Les installations des terrains de jeux ont été améliorées en 1998 avec l'achèvement de deux contrats d'exigences financés par le membre du Conseil June M. Eisland et le maire Giuliani. La rénovation de 240 497 $ comprenait de nouveaux équipements de jeu, un pavage d'asphalte et un revêtement de sécurité ainsi que la reconstruction du mât de drapeau de la vergue.


What's in a Name: Spuyten Duyvil tire son nom d'une histoire sinistre

C'est l'un des noms les plus particuliers du Bronx : Spuyten Duyvil. Dans cette partie de notre série explorant l'histoire derrière les noms de quartiers, nous apprenons d'où vient le nom. Erin Clarke de NY1 a déposé ce rapport.

Un plan d'eau apparemment paisible qui relie les rivières Harlem et Hudson porte un nom assez sinistre : Spuyten Duyvil.

"C'est un nom néerlandais qui signifie malgré le diable", explique l'historien de l'arrondissement du Bronx Lloyd Ultan. C'est l'un des noms les plus particuliers du Bronx—Spuyten Duyvil. Dans cette partie de notre série explorant l'histoire derrière les noms de quartiers, nous apprenons d'où vient le nom. Erin Clarke de NY1 a déposé ce rapport.

"Crachement du diable à cause du fort courant", déclare Angel Hernandez de la Bronx Historical Society.

"Flux jaillissant", déclare Thomas Casey, président de la Huntington Free Library.
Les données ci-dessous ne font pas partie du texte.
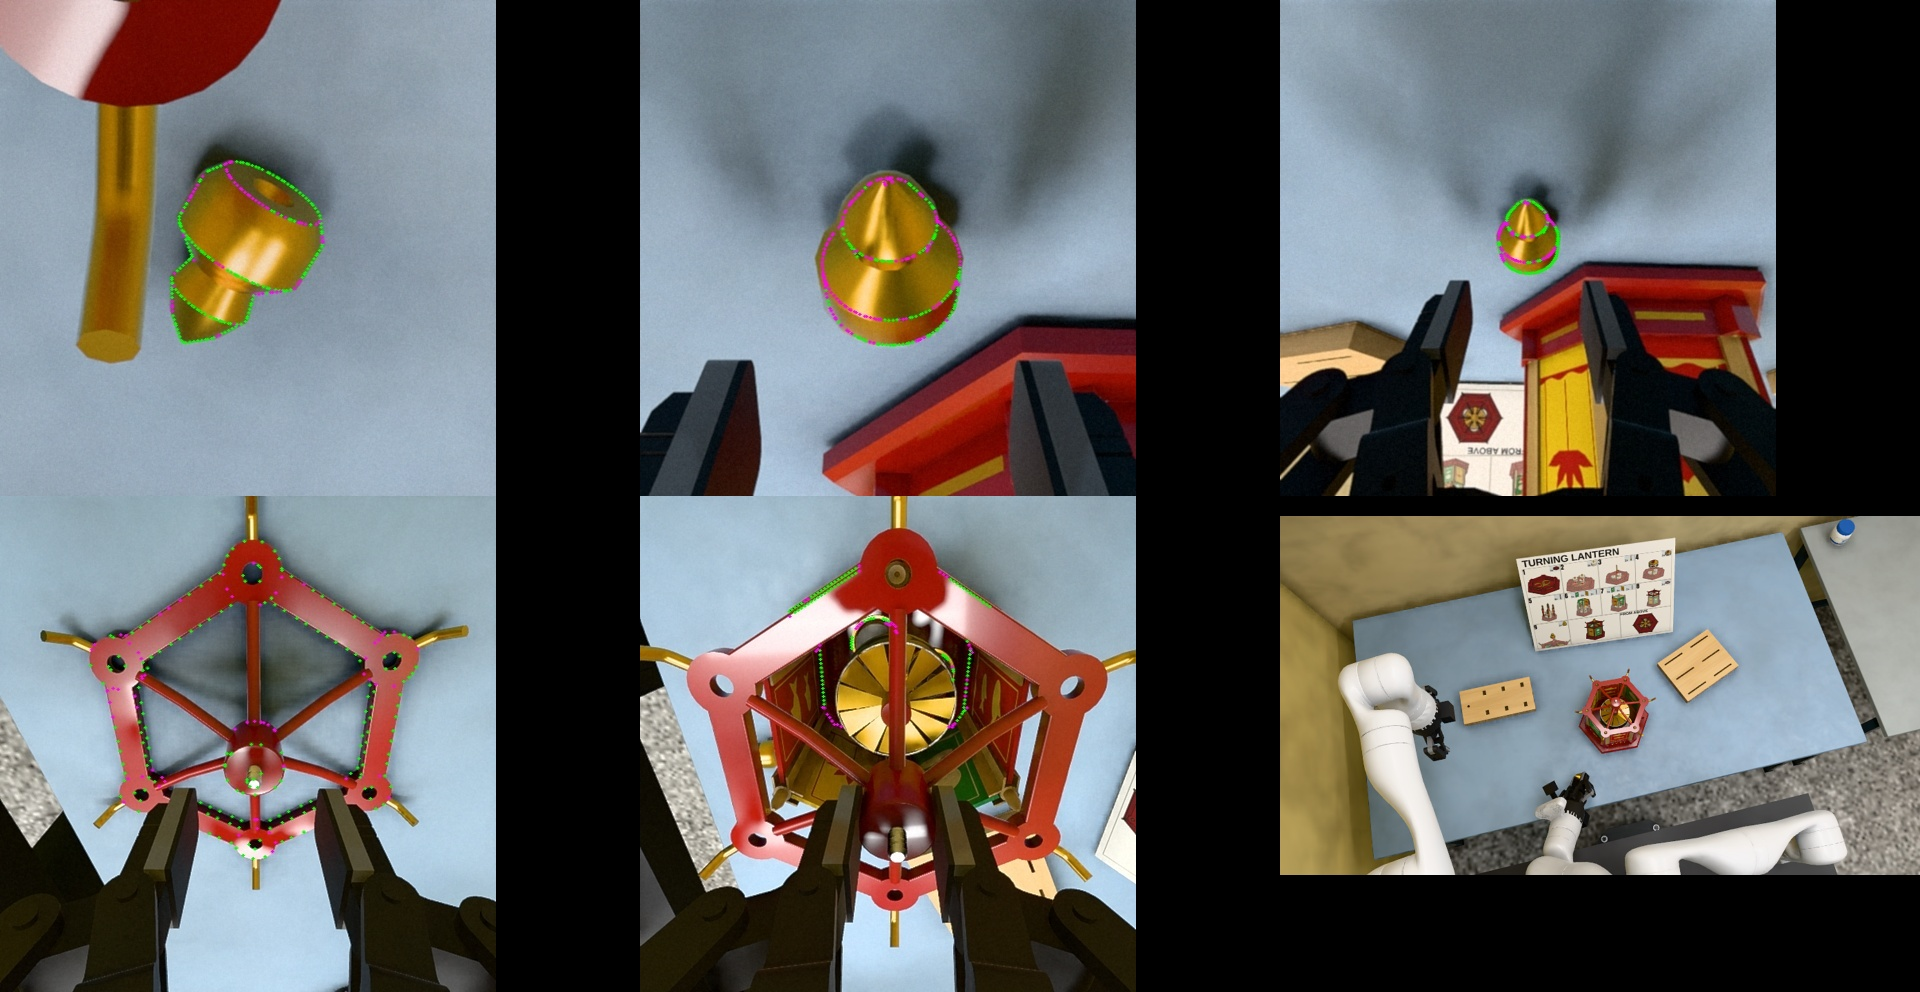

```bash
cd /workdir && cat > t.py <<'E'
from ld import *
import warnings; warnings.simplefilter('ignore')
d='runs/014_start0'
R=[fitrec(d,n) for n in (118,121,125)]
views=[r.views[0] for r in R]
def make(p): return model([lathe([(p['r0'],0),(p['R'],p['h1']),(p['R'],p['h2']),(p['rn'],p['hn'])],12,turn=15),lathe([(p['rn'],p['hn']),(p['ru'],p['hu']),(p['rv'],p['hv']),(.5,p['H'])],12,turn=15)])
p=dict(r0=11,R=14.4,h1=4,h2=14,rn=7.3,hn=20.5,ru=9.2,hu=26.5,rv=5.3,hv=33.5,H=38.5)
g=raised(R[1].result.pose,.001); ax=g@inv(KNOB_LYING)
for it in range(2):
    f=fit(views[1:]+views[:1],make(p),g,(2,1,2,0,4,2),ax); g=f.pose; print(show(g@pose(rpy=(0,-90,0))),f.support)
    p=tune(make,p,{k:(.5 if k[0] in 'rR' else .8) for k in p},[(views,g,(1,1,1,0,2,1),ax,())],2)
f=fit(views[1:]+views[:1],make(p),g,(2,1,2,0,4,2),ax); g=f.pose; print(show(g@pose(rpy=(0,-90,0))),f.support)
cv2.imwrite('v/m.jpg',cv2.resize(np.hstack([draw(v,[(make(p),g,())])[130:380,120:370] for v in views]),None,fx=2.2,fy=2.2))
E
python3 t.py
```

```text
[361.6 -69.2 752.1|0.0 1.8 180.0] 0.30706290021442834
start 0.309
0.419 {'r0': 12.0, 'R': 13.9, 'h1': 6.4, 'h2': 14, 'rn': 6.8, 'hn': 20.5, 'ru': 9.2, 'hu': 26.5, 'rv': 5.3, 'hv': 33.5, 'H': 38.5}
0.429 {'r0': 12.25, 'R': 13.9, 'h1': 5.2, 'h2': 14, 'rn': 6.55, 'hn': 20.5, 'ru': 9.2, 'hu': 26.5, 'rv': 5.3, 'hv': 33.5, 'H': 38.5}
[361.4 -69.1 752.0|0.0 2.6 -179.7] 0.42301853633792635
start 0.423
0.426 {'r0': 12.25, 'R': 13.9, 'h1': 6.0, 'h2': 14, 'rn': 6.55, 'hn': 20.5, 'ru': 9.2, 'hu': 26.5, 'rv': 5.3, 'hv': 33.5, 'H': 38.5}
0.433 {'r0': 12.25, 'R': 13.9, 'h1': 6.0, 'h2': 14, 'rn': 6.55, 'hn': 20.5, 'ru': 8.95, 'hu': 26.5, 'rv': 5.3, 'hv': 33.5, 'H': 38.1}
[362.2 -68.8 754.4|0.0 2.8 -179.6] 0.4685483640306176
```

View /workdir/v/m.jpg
Personne ne sait avec certitude pourquoi il a acquis cette réputation, mais l'auteur Washington Irving a contribué à attiser la flamme avec une histoire que certains débattent encore.

« Il raconte une histoire fictive selon laquelle lorsque la flotte anglaise menace le contrôle néerlandais de la région, Peter Stuyvesant a envoyé un messager sur le continent. Il y avait une grosse tempête dans la région, mais le messager avait un devoir à accomplir alors il a dit qu'il allait traverser ce ruisseau malgré le diable ou dans "spuyten duyvil" et soi-disant, selon l'histoire, il se noie," Ultan dit.
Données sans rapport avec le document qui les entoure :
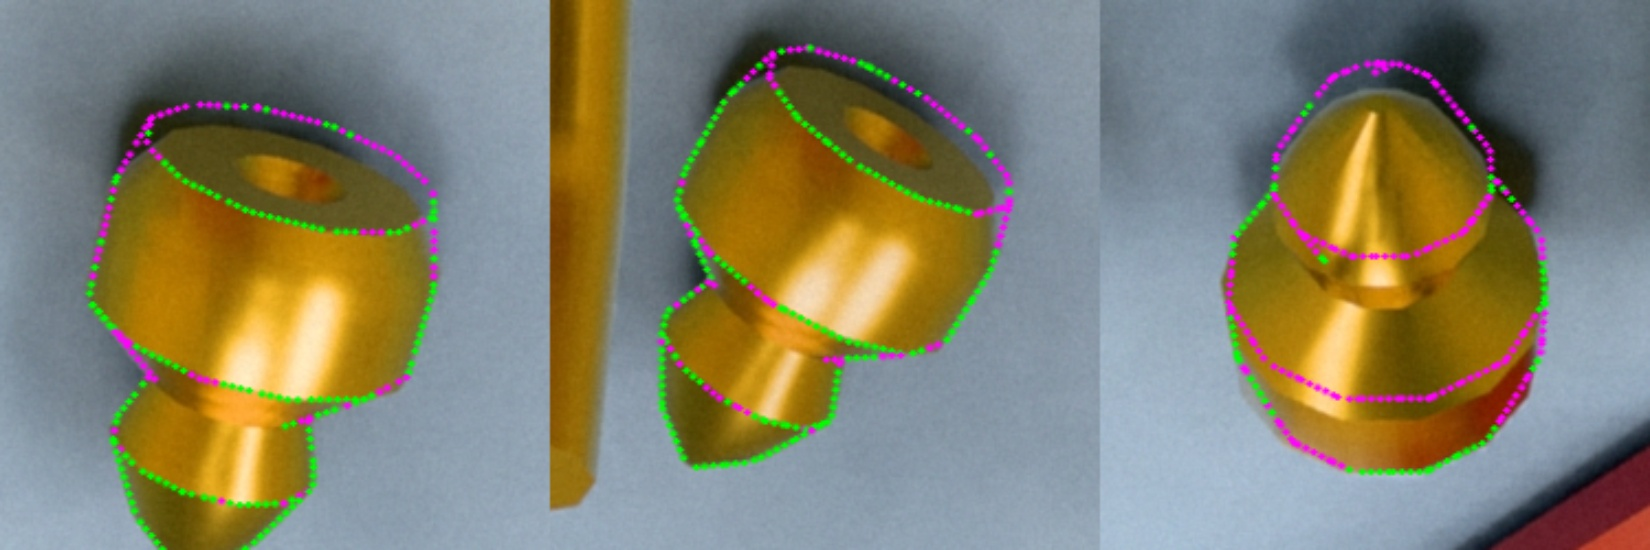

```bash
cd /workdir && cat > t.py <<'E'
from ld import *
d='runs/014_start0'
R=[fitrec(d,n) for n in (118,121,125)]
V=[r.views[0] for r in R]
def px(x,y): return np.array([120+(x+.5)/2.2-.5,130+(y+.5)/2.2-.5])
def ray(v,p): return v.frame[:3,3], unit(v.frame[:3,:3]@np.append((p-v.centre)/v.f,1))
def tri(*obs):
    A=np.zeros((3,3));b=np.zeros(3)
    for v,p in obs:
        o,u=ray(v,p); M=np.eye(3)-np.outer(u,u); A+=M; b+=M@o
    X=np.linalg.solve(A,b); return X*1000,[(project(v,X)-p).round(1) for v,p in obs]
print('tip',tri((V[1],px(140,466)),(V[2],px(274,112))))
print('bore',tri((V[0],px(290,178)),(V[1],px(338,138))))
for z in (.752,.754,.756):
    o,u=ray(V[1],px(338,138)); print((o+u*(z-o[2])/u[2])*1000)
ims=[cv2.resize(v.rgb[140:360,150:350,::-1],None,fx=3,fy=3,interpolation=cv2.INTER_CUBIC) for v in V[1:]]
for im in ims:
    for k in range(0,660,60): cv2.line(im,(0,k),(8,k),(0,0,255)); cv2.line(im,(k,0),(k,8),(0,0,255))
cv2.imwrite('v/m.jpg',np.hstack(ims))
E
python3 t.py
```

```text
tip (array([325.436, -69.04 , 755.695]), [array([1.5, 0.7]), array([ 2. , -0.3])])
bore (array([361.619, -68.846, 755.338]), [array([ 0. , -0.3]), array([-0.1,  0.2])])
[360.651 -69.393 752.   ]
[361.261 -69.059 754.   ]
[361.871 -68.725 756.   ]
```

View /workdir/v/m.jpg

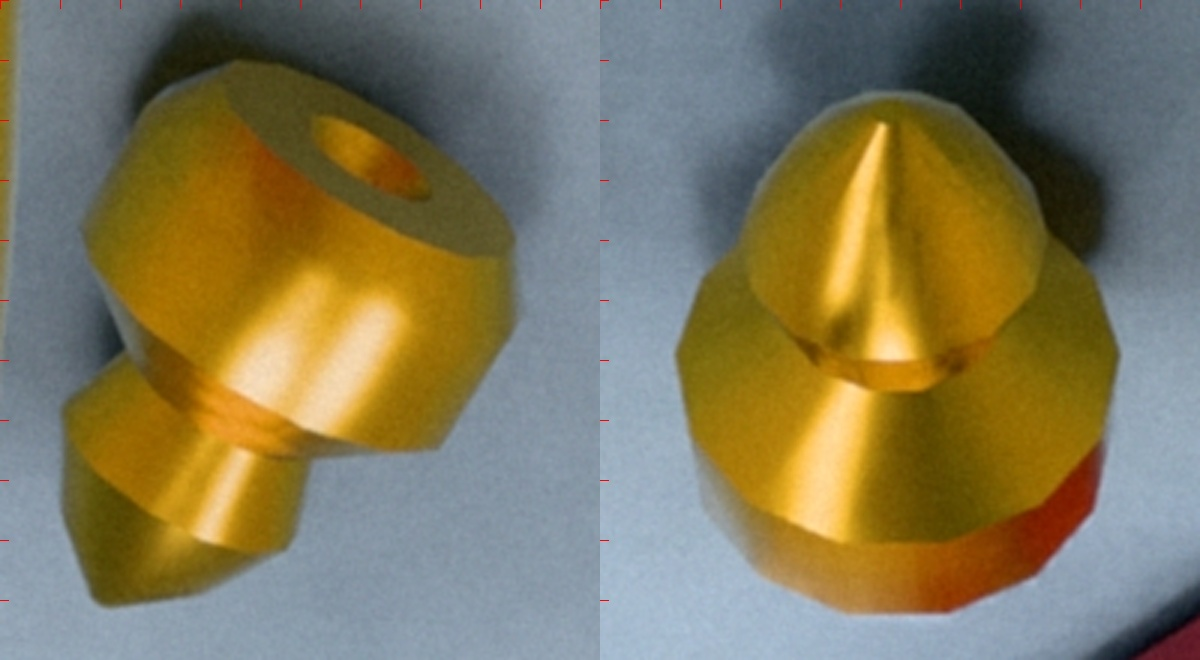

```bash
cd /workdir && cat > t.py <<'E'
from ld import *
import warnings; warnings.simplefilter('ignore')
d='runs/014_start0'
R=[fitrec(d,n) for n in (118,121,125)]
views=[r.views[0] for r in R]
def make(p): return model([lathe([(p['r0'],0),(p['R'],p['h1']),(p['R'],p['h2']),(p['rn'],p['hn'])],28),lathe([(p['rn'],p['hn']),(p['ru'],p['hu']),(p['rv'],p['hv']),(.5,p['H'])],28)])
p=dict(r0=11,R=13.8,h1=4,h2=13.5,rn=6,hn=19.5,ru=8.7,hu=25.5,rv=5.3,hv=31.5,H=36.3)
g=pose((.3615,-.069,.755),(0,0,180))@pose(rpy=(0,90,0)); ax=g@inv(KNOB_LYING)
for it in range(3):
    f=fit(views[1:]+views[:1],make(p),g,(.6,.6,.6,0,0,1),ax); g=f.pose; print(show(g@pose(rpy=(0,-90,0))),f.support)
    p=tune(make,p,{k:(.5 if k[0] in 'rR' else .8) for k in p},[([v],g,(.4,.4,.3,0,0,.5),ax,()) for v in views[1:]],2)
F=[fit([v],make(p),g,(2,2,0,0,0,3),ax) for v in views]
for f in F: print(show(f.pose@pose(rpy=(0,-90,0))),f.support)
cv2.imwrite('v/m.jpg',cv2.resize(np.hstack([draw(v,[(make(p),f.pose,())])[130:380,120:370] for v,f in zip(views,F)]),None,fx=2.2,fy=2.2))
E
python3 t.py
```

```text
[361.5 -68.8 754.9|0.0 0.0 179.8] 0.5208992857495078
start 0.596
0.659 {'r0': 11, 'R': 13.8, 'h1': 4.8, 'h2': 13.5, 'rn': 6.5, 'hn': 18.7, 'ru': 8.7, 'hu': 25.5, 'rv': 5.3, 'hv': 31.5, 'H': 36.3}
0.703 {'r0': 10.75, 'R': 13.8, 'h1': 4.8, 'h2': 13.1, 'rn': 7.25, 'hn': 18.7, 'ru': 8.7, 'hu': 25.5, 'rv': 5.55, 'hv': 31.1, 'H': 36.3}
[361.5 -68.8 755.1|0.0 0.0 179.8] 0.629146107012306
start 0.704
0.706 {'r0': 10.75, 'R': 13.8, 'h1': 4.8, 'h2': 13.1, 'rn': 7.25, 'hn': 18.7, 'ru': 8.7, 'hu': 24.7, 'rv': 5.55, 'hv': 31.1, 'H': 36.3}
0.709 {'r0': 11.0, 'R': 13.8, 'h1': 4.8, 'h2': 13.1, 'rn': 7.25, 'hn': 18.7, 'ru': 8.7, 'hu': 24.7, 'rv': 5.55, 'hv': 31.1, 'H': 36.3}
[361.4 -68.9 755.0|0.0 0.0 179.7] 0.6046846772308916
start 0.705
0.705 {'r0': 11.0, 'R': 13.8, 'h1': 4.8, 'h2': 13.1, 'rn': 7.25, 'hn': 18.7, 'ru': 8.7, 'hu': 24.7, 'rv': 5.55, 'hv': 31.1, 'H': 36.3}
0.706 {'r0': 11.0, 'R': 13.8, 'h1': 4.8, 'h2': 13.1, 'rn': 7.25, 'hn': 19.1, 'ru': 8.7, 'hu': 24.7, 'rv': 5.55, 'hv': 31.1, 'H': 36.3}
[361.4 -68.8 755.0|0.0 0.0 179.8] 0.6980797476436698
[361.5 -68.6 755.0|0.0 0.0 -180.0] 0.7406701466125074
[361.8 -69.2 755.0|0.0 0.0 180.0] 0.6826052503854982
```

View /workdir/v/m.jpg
"Il a été mangé par un très gros poisson", dit Casey.

Mis à part les créatures effrayantes, Spuyten Duyvil Creek était une voie navigable problématique. Ses courbes et ses eaux peu profondes rendaient la navigation difficile et, en 1895, l'Army Corp of Engineers l'élargissait et l'approfondissait.

Des années plus tard, lorsqu'un chemin de fer a été construit, de plus en plus de gens ont commencé à déménager dans ce qu'on appelait le pays et ils ont pris le nom de leur quartier du ruisseau.

« Vous aviez un grand domaine et vous voyagiez parfois en bateau, vous aviez un quai directement sur la rivière Hudson », explique Casey.

Cette position le long de l'Hudson a fait de Spuyten Duyvil un emplacement de choix un siècle plus tôt pendant la guerre d'Indépendance.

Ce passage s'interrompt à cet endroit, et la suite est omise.